Марина перевела дух. Я ошарашенно спросила:

— Зачем? Зачем делать всё наоборот?

— Чтобы не быть как она, — коротко ответила Марина.

— То есть твоя сестра любит, чтобы всё было по правилам? — переспросила я.

— Ты что, её юбку не помнишь?

— Погоди, но… почему обязательно нужно нарушать правила сестры? Нельзя было придумать себе другое занятие? Не как у неё? Не плаванье, не учёбу, а что-то другое…

Марина ответила мне долгим взглядом.

— Это не пришло мне в голову, — призналась она, — да у меня и не было возможности думать! Все только и делали, что меня ругали. Родители, учителя. Все мной всегда недовольны. Ничего, я привыкла! Ты вот меня ненавидишь.

— Нет! — вскричала я.

— Точно ненавидишь. Я же чувствую.

У Марины хлынули слёзы. Моё сердце сжалось от сочувствия.

— Нет, Марина… Мне очень жалко… И тебя… И сестру… И твоих родителей…

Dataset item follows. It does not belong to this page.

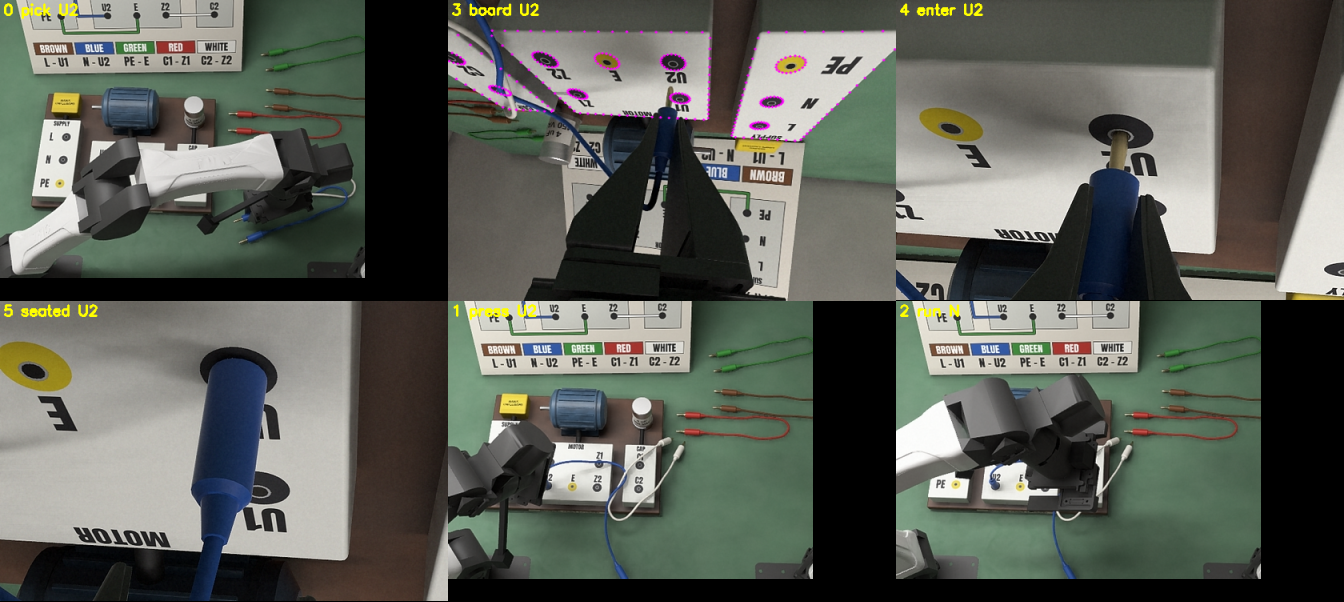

Тут Марина громко всхлипнула, замахала руками и отключилась. По моим щекам тоже бежали слёзы, и я вытерла их тыльной стороной руки. Вдруг я опомнилась и огляделась. До меня только что дошло, что я на уроке Исабель! Как можно было так забыться?!

Я вздрогнула и посмотрела на учительницу. Исабель плакала! По-настоящему! Вот прямо стояла и утирала слёзы рукавом своего белоснежного платья. Бородатый голландец поднял руку.

— А нам тоже такое нужно будет сделать? — растерянно спросил он. — Со слезами?

— А у вас есть в группе красивые девушки? — мгновенно отреагировал Кико. — Тогда я могу помочь с составлением сценки. В обмен на знакомство!

Исабель погрозила ему пальцем. А потом быстрыми шагами подошла ко мне и порывисто обняла.

— Молодец, — прошептала она, — это была потрясающая сценка. Да здравствует жизнь!

«Вот всегда говорила бы медленно и понятно, — подумала я, умирая от смущения, жалости к Марине и какой-то непонятной радости, — цены бы не было этой Исабель!»